I've received letters notifying me of data breaches in the past. In the end, I've never signed up for the offered protection service, figuring if "they" can hack Target or ADP or the IRS, they can hack anybody, like... Equifax.
And now Equifax has been hacked.
My family's Social Security Numbers were stolen from a hospital database. I think that information, plus public information was used to gain further data from the IRS FAFSA tool. (we got a letter from the IRS). Ultimately, fraudsters used whatever data they had to file a tax return with the IRS and with the Cali FTB (we don't and never have lived in California). We got letters from both, and managed to stop the fraud before it really impacted us...other than having to file a paper tax form this past tax season.

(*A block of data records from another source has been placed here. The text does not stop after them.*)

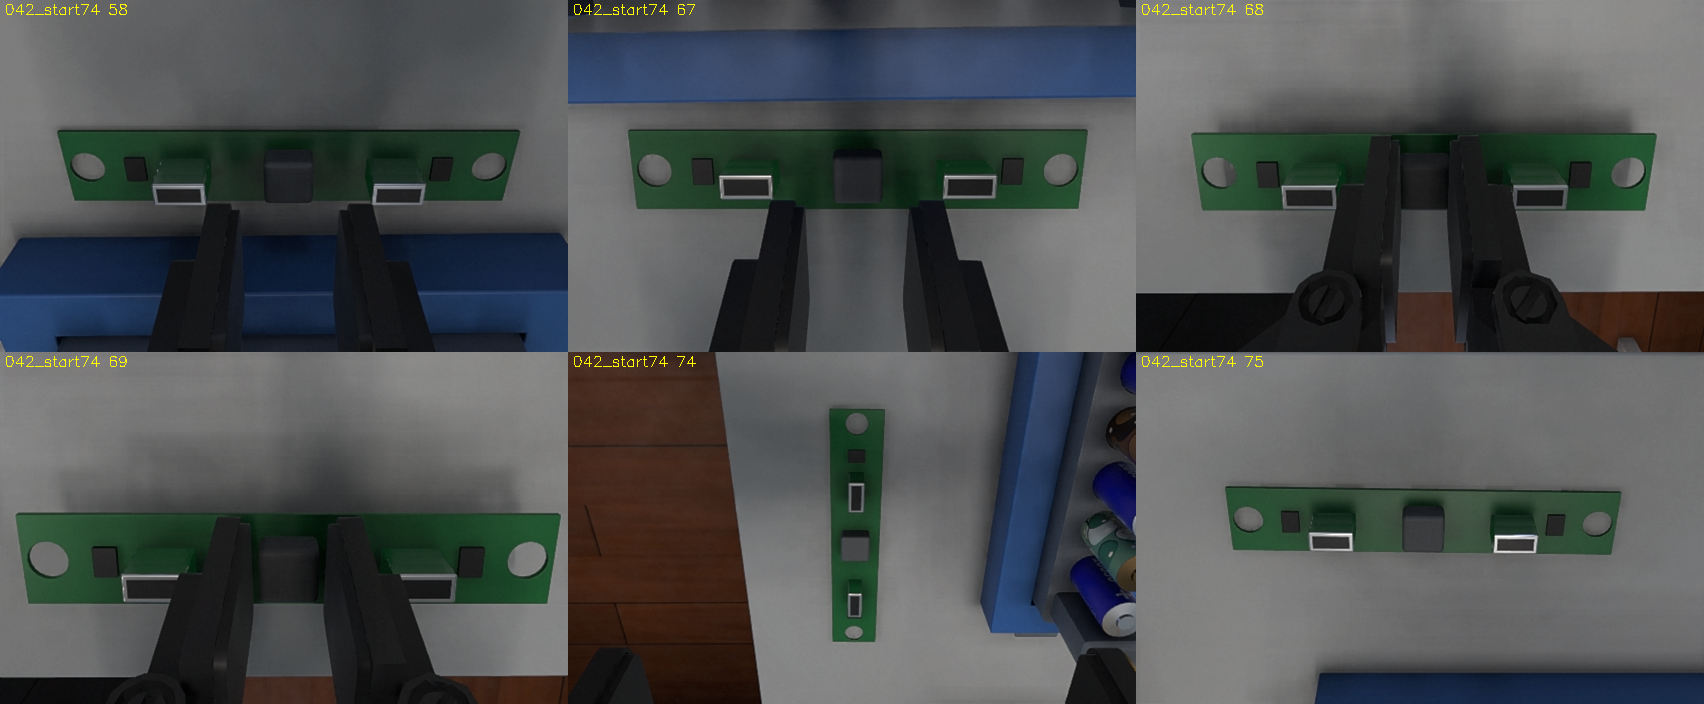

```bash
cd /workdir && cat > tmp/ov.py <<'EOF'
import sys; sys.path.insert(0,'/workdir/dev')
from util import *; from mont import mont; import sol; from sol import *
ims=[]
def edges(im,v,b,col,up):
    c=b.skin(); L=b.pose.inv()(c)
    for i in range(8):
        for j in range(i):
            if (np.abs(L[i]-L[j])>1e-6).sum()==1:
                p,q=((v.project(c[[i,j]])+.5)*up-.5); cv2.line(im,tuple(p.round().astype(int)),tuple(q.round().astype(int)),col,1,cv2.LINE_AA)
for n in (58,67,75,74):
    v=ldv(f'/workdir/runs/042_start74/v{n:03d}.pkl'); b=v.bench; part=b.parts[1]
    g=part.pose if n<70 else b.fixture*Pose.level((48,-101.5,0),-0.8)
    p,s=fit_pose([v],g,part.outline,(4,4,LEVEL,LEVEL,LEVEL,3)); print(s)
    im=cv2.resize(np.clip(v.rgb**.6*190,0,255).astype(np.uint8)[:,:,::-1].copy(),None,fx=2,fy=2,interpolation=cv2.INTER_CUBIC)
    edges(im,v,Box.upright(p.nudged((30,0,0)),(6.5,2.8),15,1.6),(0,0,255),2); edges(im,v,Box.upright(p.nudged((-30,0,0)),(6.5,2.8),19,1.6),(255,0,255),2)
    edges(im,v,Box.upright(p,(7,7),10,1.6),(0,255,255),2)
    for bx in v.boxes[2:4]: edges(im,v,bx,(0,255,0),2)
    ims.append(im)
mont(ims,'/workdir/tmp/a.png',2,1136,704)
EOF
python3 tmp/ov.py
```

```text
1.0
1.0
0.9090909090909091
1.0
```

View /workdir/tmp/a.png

Anyway... in a world where Equifax gets hacked: the only solution is:
- Don't use credit. At all. Any credit puts your information at risk.
- give NO ONE your social security number. No one.
I don't bother with the crazy password schemes you talk about... I have a few different passwords I use, but most my investment accounts use the same username and password.
It's all about risk. Bruce Schneier says the same thing. The amount to spend on security should depend on what you're trying to protect. I don't care much if somebody gets into my google account, because I have a google account just because I have to. I barely use it at all. Similarly my yahoo account. My yahoo account uses my "insecure password", and my investment accounts use my "secure password". Credit Card info? Meh. Unless they get into the credit card company database, which undoubtedly has my Social Security Number, it's not that big of a deal. Yeah, they can make fraudulent charges, but there are legal protections, so in theory I can't be out any money.
So think this way: what's the risk, and what's the appropriate level of effort to take to mitigate that risk.